8.5 Unit Summary and Review

Genetic testing analyzes DNA, genes, chromosomes, or proteins to identify changes associated with health conditions. It serves various purposes, including predicting disease risk, identifying carriers of genetic conditions, diagnosing disorders, guiding treatment decisions, and informing research. Examples include newborn screening, prenatal testing, carrier screening, pharmacogenomic testing, and diagnostic tests. The benefits include reducing uncertainty about health risks, guiding preventive measures, and aiding treatment planning. However, testing has limitations, such as emotional, financial, and social implications, potential discrimination, and gaps in actionable treatments for identified disorders. Nurses play a critical role in patient education, informed decision-making, and coordination with genetic counsellors.
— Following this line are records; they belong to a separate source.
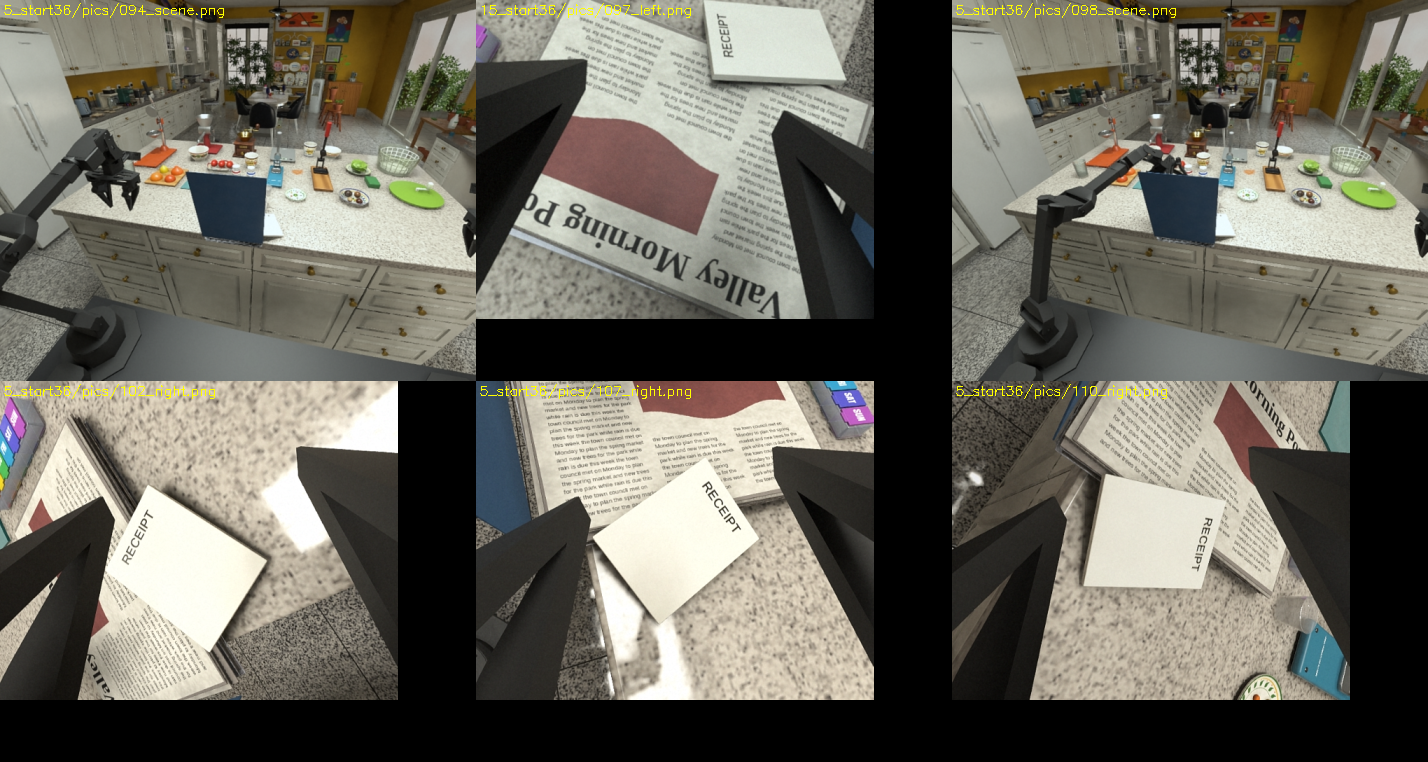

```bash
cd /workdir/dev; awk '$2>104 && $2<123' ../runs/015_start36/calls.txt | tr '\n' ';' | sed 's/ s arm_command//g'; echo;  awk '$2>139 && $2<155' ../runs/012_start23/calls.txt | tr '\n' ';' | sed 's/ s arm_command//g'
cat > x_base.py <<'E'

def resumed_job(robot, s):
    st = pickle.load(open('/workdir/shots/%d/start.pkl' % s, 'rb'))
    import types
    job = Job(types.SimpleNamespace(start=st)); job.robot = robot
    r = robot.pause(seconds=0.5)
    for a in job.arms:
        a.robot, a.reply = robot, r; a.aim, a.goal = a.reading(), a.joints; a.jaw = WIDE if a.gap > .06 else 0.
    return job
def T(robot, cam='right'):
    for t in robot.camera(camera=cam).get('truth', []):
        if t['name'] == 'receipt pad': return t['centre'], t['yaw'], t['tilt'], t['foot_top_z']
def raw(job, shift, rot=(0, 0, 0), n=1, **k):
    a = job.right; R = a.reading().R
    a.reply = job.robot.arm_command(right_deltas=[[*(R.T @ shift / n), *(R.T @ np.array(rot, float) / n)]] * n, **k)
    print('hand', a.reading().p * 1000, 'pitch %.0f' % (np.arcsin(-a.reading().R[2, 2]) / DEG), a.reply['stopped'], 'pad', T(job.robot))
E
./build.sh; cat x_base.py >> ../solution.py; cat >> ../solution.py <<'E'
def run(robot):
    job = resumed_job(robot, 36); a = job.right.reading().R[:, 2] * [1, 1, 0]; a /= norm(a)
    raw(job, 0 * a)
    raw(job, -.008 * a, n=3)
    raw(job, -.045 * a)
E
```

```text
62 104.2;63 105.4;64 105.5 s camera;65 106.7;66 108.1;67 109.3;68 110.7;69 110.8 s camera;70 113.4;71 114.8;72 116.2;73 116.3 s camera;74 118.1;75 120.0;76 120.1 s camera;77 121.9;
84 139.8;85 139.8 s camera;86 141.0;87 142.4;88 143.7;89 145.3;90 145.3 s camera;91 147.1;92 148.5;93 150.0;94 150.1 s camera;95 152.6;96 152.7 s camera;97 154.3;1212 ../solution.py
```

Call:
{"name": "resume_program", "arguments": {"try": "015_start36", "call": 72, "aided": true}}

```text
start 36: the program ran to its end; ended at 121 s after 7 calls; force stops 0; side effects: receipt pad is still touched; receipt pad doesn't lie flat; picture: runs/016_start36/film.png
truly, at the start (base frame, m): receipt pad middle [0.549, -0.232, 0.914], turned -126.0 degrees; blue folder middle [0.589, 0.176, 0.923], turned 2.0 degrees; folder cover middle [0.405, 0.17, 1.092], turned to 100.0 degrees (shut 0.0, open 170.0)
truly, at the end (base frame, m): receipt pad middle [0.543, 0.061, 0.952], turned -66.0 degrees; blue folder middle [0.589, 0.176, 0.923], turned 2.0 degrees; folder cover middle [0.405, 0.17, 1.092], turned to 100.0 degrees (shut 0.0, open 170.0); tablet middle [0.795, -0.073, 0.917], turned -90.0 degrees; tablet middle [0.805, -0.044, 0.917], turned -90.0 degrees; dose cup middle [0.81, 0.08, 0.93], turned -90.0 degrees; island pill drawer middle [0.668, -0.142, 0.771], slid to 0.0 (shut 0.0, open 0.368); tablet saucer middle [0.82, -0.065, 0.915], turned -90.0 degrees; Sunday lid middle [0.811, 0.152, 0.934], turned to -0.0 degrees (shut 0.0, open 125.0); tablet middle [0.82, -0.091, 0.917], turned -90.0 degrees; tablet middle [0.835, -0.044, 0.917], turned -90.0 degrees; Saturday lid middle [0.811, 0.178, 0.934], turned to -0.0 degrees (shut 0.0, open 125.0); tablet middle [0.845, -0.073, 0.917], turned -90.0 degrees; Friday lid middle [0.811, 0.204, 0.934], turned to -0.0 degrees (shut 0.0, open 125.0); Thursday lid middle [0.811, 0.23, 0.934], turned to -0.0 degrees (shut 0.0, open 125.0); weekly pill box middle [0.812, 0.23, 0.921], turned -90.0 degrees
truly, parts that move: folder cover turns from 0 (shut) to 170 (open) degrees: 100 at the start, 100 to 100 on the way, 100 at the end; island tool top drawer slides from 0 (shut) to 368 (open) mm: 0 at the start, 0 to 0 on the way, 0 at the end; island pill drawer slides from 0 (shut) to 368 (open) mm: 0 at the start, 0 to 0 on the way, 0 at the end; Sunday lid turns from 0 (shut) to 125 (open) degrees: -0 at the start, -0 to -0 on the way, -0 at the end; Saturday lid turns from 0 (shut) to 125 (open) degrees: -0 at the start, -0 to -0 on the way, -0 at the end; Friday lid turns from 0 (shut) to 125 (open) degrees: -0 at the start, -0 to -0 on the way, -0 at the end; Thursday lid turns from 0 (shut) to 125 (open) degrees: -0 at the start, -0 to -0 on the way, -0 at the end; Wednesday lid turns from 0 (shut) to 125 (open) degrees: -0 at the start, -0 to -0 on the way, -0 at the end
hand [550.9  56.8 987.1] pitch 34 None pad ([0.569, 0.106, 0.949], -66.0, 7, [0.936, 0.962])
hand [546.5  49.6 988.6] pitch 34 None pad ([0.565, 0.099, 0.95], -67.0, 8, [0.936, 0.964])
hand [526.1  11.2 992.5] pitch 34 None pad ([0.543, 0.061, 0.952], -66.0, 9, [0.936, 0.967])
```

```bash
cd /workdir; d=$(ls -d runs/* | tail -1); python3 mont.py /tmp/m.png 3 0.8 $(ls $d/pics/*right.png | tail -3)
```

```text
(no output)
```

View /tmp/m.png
Genomic testing is becoming more accessible and integrated into primary care, yet its complexity raises challenges, particularly around interpreting results. Canadian laboratories typically classify genomic variants into five categories—pathogenic, likely pathogenic, variant of uncertain significance (VUS), likely benign, and benign—using guidelines like those from the American College of Medical Genetics and Genomics (ACMG). Misinterpreting results can lead to unnecessary follow-up, improper clinical management, or false reassurance. Secondary findings, unrelated to the primary reason for testing but may provide actionable health insights, are increasingly reported in whole exome and genome sequencing. However, they can also pose ethical and emotional challenges. Pre- and post-test counselling is essential to help individuals understand the implications of these findings and plan for their medical care.